Nous sommes un pays de rumeurs, nous le savons. Mais ces rumeurs occupent surtout l’espace libéré par le manque de communication fondée sur la véracité des faits. Même quand l’information émane du Gouvernement, la tendance générale est de la mettre en doute, au vu des kilomètres de couleuvres qu’on nous a fait avaler. Que ce soit sur l’aboutissement des négociations avec le FMI, la promesse d’une lutte féroce contre la corruption, l’amélioration de notre cadre macro-économique général, la promesse de puits de pétrole généreux au nord ou autre chose.
Nous avons perdu le souvenir des promesses et, donc, n’attendons pas qu’elles se réalisent. Nous ne nous faisons d’illusion ni sur les promesses en des lendemains qui chantent, ni sur la concrétisation de ce «vivre ensemble» qu’on nous sert en idéal et en mantra. Nous avons le même état d’esprit qu’au temps du parti unique où les slogans avaient valeur de commandement. Alors, nos enfants et nos jeunes étaient conditionnés à les réciter y compris aux examens d’Etat. Réussir un Bac en récitant que «le parti dirige l’Etat» est d’une originalité et d’une complexité intellectuelles!
Dans quelques mois nous entrerons dans une autre campagne électorale, usine à slogans pour des députés qui seront majoritairement issus de l’ancien parti unique. C’est comme si rien n’avait changé; que les partis politiques étaient plantés dans un décor de carton-pâte. Ils sont tellement inaudibles qu’on les dirait condescendants. Il leur est accordé tellement peu d’espace qu’on se croirait dans une foire aux marionnettes : main levée ou baissée, l’œil fixé sur la baguette. Au rythme du métronome réglé pour nous faire dire que, hier comme aujourd’hui, nous sommes en démocratie!
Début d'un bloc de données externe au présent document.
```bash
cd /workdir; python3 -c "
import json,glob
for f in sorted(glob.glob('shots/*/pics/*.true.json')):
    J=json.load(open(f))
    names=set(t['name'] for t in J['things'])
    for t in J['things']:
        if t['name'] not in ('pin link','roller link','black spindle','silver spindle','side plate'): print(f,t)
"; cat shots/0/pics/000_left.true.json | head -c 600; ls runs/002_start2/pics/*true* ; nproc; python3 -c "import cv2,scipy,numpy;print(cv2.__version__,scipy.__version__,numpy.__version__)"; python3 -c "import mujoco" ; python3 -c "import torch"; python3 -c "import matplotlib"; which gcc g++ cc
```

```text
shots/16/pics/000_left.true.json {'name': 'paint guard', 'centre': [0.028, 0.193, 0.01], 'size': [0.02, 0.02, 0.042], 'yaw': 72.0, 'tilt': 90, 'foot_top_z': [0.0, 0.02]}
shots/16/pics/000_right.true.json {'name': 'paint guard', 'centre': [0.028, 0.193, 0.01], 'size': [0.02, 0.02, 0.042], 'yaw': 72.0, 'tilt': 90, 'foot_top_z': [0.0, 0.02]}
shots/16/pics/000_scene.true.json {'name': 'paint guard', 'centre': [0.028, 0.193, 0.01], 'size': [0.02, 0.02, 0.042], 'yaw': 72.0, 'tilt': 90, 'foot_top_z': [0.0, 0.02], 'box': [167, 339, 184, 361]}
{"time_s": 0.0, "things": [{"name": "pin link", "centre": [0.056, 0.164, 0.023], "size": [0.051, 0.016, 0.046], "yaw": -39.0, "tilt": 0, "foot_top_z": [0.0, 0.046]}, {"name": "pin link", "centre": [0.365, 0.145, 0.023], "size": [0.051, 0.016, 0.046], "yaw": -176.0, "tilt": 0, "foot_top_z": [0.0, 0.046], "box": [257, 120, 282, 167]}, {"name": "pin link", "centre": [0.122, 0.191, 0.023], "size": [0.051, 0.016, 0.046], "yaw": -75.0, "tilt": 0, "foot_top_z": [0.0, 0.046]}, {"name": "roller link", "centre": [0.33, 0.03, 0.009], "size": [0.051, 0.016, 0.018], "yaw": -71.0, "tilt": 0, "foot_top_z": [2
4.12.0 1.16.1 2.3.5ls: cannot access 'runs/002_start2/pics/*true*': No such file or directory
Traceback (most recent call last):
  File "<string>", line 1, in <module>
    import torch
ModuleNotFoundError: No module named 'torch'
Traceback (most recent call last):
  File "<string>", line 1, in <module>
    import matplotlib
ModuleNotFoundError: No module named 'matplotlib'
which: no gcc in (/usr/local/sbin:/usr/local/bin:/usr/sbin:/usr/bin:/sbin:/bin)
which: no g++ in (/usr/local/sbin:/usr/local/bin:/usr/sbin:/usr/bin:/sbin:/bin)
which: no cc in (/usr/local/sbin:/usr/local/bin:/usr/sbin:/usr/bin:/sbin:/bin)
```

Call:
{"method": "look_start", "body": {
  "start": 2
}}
Nous espérons que les législatives de juillet prochain se passeront bien. Il n’y a pas de raison qu’il en aille autrement. La présidentielle des 17 et 21 mars derniers est encore dans nos têtes. Sa campagne s’est passée relativement calmement. N’eût été la surprenante mort du principal challenger, dans des conditions ouvertes aux interrogations et le surprenant score final, on aurait dit que nous avons battu campagne le plus normalement du monde. Et que, donc, en juillet prochain, forts de l’expérience acquise, nous nous rangerons avec sagesse aux vœux et aux projections.
C’est-à-dire que nous ne ferons pas attention aux vœux et aux promesses. Il y a des choses que nous sommes habitués à dire, les mêmes que nous sommes accoutumés à entendre. Il n’y en aura pas une seule qui fera bouger une quelconque ligne. Au point que les résultats attendus sont ceux programmés, avec juste ce qu’il faut d’élus de condescendance pour faire coloration locale. Il n’y a pas de mal à cela : les populations sont trop occupées à racler les fonds d’écuelle et à espérer des pensions. Majorité et opposition sont désormais interchangeables.